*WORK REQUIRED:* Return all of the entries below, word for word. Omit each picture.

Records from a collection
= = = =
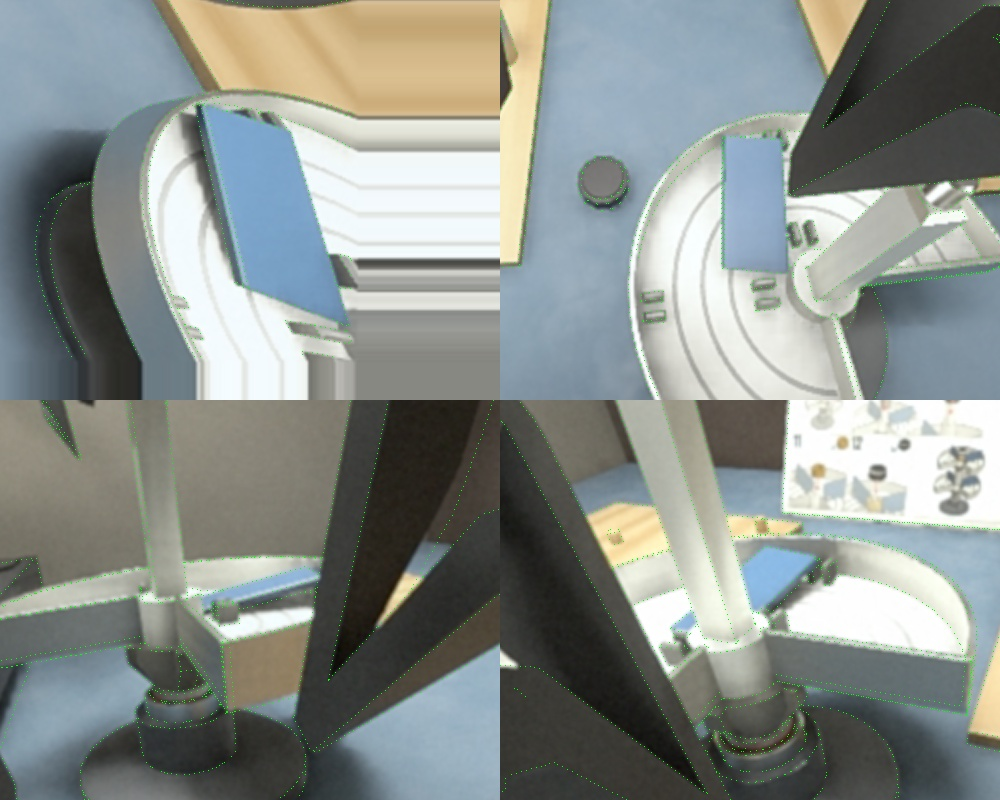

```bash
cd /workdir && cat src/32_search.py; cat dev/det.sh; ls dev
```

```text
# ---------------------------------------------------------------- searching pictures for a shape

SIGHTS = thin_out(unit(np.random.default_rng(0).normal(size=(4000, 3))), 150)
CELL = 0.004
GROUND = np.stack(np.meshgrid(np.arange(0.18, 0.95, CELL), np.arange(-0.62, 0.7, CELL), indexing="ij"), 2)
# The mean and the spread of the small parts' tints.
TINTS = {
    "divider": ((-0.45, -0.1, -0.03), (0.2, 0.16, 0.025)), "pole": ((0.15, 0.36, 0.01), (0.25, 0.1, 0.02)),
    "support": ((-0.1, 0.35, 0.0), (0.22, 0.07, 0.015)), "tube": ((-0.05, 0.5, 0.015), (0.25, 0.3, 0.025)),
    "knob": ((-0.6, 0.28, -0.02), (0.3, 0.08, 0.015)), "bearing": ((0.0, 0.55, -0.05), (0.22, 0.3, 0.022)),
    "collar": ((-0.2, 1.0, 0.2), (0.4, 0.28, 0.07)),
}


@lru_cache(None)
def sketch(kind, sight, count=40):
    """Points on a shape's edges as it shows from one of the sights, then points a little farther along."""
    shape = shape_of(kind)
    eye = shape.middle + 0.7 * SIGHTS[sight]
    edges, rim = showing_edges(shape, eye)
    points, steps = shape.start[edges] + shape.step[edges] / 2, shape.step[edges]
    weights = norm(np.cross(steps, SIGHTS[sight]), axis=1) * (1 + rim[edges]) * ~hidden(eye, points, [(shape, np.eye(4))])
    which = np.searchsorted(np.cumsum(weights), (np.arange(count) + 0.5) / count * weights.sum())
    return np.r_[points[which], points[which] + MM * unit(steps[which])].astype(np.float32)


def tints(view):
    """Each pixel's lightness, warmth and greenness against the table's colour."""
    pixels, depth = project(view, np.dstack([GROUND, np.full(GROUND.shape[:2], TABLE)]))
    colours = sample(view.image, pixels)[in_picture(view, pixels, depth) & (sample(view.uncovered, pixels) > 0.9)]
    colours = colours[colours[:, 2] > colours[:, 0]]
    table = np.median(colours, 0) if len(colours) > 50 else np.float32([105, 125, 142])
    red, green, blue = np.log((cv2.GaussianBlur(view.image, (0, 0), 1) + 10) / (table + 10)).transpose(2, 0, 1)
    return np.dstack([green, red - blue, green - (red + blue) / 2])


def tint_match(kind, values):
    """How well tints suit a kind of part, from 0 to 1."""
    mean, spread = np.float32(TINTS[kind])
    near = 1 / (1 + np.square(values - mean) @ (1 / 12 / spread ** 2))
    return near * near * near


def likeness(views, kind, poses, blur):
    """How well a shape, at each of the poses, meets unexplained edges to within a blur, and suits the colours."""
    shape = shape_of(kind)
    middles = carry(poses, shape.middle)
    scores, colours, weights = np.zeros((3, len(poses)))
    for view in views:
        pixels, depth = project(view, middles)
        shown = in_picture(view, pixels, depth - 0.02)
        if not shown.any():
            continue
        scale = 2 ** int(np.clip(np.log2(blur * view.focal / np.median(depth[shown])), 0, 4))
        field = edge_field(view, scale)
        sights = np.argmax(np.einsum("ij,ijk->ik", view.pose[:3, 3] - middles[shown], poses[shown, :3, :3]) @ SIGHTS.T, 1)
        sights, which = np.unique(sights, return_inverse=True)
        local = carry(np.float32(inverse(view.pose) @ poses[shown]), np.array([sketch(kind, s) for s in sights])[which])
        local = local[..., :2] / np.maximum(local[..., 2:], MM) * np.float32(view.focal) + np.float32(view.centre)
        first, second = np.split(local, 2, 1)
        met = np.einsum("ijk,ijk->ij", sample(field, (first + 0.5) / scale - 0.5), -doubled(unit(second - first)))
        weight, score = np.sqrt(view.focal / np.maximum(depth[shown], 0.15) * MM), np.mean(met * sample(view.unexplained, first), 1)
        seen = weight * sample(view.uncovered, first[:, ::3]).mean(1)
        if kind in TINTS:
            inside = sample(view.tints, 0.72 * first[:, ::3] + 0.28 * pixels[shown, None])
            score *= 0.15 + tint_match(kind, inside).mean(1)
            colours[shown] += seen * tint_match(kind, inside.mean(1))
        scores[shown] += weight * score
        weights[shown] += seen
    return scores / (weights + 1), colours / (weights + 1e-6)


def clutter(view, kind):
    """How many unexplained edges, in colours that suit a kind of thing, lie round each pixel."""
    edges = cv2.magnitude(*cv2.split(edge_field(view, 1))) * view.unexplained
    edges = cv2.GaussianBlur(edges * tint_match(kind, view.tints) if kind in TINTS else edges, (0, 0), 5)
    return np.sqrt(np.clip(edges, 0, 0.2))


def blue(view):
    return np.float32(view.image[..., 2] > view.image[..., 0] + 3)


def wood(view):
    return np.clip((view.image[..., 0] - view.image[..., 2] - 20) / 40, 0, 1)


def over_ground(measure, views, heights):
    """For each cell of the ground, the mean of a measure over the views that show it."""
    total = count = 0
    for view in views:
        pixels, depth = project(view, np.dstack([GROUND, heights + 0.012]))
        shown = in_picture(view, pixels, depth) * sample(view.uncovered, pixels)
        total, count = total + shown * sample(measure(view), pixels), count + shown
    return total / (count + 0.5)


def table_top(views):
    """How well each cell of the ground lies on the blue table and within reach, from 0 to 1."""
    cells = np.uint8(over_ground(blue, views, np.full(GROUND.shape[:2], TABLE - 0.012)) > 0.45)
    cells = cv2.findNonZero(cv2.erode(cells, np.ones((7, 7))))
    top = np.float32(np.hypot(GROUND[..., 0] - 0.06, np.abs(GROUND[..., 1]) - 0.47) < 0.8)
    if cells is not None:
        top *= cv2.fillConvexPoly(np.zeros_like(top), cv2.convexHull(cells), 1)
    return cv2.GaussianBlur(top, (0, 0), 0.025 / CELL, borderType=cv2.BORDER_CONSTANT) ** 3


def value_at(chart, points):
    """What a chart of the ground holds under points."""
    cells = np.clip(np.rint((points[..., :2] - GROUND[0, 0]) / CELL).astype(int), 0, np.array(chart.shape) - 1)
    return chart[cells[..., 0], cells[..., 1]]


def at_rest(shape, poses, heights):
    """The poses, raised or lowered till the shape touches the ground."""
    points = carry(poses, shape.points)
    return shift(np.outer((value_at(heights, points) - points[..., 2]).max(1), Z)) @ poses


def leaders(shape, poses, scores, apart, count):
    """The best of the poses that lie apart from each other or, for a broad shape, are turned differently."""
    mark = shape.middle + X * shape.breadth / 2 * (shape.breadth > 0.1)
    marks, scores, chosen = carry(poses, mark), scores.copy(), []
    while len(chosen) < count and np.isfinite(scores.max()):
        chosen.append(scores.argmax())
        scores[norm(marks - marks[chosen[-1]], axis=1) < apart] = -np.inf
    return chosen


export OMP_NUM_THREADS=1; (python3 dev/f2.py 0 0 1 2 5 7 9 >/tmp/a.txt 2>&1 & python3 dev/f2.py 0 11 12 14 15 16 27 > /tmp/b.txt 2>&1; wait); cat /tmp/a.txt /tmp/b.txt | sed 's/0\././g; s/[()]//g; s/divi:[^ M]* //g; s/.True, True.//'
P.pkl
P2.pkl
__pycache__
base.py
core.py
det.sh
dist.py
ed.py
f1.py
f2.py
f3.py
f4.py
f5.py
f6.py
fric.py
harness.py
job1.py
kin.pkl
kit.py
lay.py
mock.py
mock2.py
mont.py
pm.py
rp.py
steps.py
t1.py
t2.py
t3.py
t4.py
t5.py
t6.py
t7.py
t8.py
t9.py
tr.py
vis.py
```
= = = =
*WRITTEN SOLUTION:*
```bash
cd /workdir && cat src/32_search.py; cat dev/det.sh; ls dev
```

```text
# ---------------------------------------------------------------- searching pictures for a shape

SIGHTS = thin_out(unit(np.random.default_rng(0).normal(size=(4000, 3))), 150)
CELL = 0.004
GROUND = np.stack(np.meshgrid(np.arange(0.18, 0.95, CELL), np.arange(-0.62, 0.7, CELL), indexing="ij"), 2)
# The mean and the spread of the small parts' tints.
TINTS = {
    "divider": ((-0.45, -0.1, -0.03), (0.2, 0.16, 0.025)), "pole": ((0.15, 0.36, 0.01), (0.25, 0.1, 0.02)),
    "support": ((-0.1, 0.35, 0.0), (0.22, 0.07, 0.015)), "tube": ((-0.05, 0.5, 0.015), (0.25, 0.3, 0.025)),
    "knob": ((-0.6, 0.28, -0.02), (0.3, 0.08, 0.015)), "bearing": ((0.0, 0.55, -0.05), (0.22, 0.3, 0.022)),
    "collar": ((-0.2, 1.0, 0.2), (0.4, 0.28, 0.07)),
}


@lru_cache(None)
def sketch(kind, sight, count=40):
    """Points on a shape's edges as it shows from one of the sights, then points a little farther along."""
    shape = shape_of(kind)
    eye = shape.middle + 0.7 * SIGHTS[sight]
    edges, rim = showing_edges(shape, eye)
    points, steps = shape.start[edges] + shape.step[edges] / 2, shape.step[edges]
    weights = norm(np.cross(steps, SIGHTS[sight]), axis=1) * (1 + rim[edges]) * ~hidden(eye, points, [(shape, np.eye(4))])
    which = np.searchsorted(np.cumsum(weights), (np.arange(count) + 0.5) / count * weights.sum())
    return np.r_[points[which], points[which] + MM * unit(steps[which])].astype(np.float32)


def tints(view):
    """Each pixel's lightness, warmth and greenness against the table's colour."""
    pixels, depth = project(view, np.dstack([GROUND, np.full(GROUND.shape[:2], TABLE)]))
    colours = sample(view.image, pixels)[in_picture(view, pixels, depth) & (sample(view.uncovered, pixels) > 0.9)]
    colours = colours[colours[:, 2] > colours[:, 0]]
    table = np.median(colours, 0) if len(colours) > 50 else np.float32([105, 125, 142])
    red, green, blue = np.log((cv2.GaussianBlur(view.image, (0, 0), 1) + 10) / (table + 10)).transpose(2, 0, 1)
    return np.dstack([green, red - blue, green - (red + blue) / 2])


def tint_match(kind, values):
    """How well tints suit a kind of part, from 0 to 1."""
    mean, spread = np.float32(TINTS[kind])
    near = 1 / (1 + np.square(values - mean) @ (1 / 12 / spread ** 2))
    return near * near * near


def likeness(views, kind, poses, blur):
    """How well a shape, at each of the poses, meets unexplained edges to within a blur, and suits the colours."""
    shape = shape_of(kind)
    middles = carry(poses, shape.middle)
    scores, colours, weights = np.zeros((3, len(poses)))
    for view in views:
        pixels, depth = project(view, middles)
        shown = in_picture(view, pixels, depth - 0.02)
        if not shown.any():
            continue
        scale = 2 ** int(np.clip(np.log2(blur * view.focal / np.median(depth[shown])), 0, 4))
        field = edge_field(view, scale)
        sights = np.argmax(np.einsum("ij,ijk->ik", view.pose[:3, 3] - middles[shown], poses[shown, :3, :3]) @ SIGHTS.T, 1)
        sights, which = np.unique(sights, return_inverse=True)
        local = carry(np.float32(inverse(view.pose) @ poses[shown]), np.array([sketch(kind, s) for s in sights])[which])
        local = local[..., :2] / np.maximum(local[..., 2:], MM) * np.float32(view.focal) + np.float32(view.centre)
        first, second = np.split(local, 2, 1)
        met = np.einsum("ijk,ijk->ij", sample(field, (first + 0.5) / scale - 0.5), -doubled(unit(second - first)))
        weight, score = np.sqrt(view.focal / np.maximum(depth[shown], 0.15) * MM), np.mean(met * sample(view.unexplained, first), 1)
        seen = weight * sample(view.uncovered, first[:, ::3]).mean(1)
        if kind in TINTS:
            inside = sample(view.tints, 0.72 * first[:, ::3] + 0.28 * pixels[shown, None])
            score *= 0.15 + tint_match(kind, inside).mean(1)
            colours[shown] += seen * tint_match(kind, inside.mean(1))
        scores[shown] += weight * score
        weights[shown] += seen
    return scores / (weights + 1), colours / (weights + 1e-6)


def clutter(view, kind):
    """How many unexplained edges, in colours that suit a kind of thing, lie round each pixel."""
    edges = cv2.magnitude(*cv2.split(edge_field(view, 1))) * view.unexplained
    edges = cv2.GaussianBlur(edges * tint_match(kind, view.tints) if kind in TINTS else edges, (0, 0), 5)
    return np.sqrt(np.clip(edges, 0, 0.2))


def blue(view):
    return np.float32(view.image[..., 2] > view.image[..., 0] + 3)


def wood(view):
    return np.clip((view.image[..., 0] - view.image[..., 2] - 20) / 40, 0, 1)


def over_ground(measure, views, heights):
    """For each cell of the ground, the mean of a measure over the views that show it."""
    total = count = 0
    for view in views:
        pixels, depth = project(view, np.dstack([GROUND, heights + 0.012]))
        shown = in_picture(view, pixels, depth) * sample(view.uncovered, pixels)
        total, count = total + shown * sample(measure(view), pixels), count + shown
    return total / (count + 0.5)


def table_top(views):
    """How well each cell of the ground lies on the blue table and within reach, from 0 to 1."""
    cells = np.uint8(over_ground(blue, views, np.full(GROUND.shape[:2], TABLE - 0.012)) > 0.45)
    cells = cv2.findNonZero(cv2.erode(cells, np.ones((7, 7))))
    top = np.float32(np.hypot(GROUND[..., 0] - 0.06, np.abs(GROUND[..., 1]) - 0.47) < 0.8)
    if cells is not None:
        top *= cv2.fillConvexPoly(np.zeros_like(top), cv2.convexHull(cells), 1)
    return cv2.GaussianBlur(top, (0, 0), 0.025 / CELL, borderType=cv2.BORDER_CONSTANT) ** 3


def value_at(chart, points):
    """What a chart of the ground holds under points."""
    cells = np.clip(np.rint((points[..., :2] - GROUND[0, 0]) / CELL).astype(int), 0, np.array(chart.shape) - 1)
    return chart[cells[..., 0], cells[..., 1]]


def at_rest(shape, poses, heights):
    """The poses, raised or lowered till the shape touches the ground."""
    points = carry(poses, shape.points)
    return shift(np.outer((value_at(heights, points) - points[..., 2]).max(1), Z)) @ poses


def leaders(shape, poses, scores, apart, count):
    """The best of the poses that lie apart from each other or, for a broad shape, are turned differently."""
    mark = shape.middle + X * shape.breadth / 2 * (shape.breadth > 0.1)
    marks, scores, chosen = carry(poses, mark), scores.copy(), []
    while len(chosen) < count and np.isfinite(scores.max()):
        chosen.append(scores.argmax())
        scores[norm(marks - marks[chosen[-1]], axis=1) < apart] = -np.inf
    return chosen


export OMP_NUM_THREADS=1; (python3 dev/f2.py 0 0 1 2 5 7 9 >/tmp/a.txt 2>&1 & python3 dev/f2.py 0 11 12 14 15 16 27 > /tmp/b.txt 2>&1; wait); cat /tmp/a.txt /tmp/b.txt | sed 's/0\././g; s/[()]//g; s/divi:[^ M]* //g; s/.True, True.//'
P.pkl
P2.pkl
__pycache__
base.py
core.py
det.sh
dist.py
ed.py
f1.py
f2.py
f3.py
f4.py
f5.py
f6.py
fric.py
harness.py
job1.py
kin.pkl
kit.py
lay.py
mock.py
mock2.py
mont.py
pm.py
rp.py
steps.py
t1.py
t2.py
t3.py
t4.py
t5.py
t6.py
t7.py
t8.py
t9.py
tr.py
vis.py
```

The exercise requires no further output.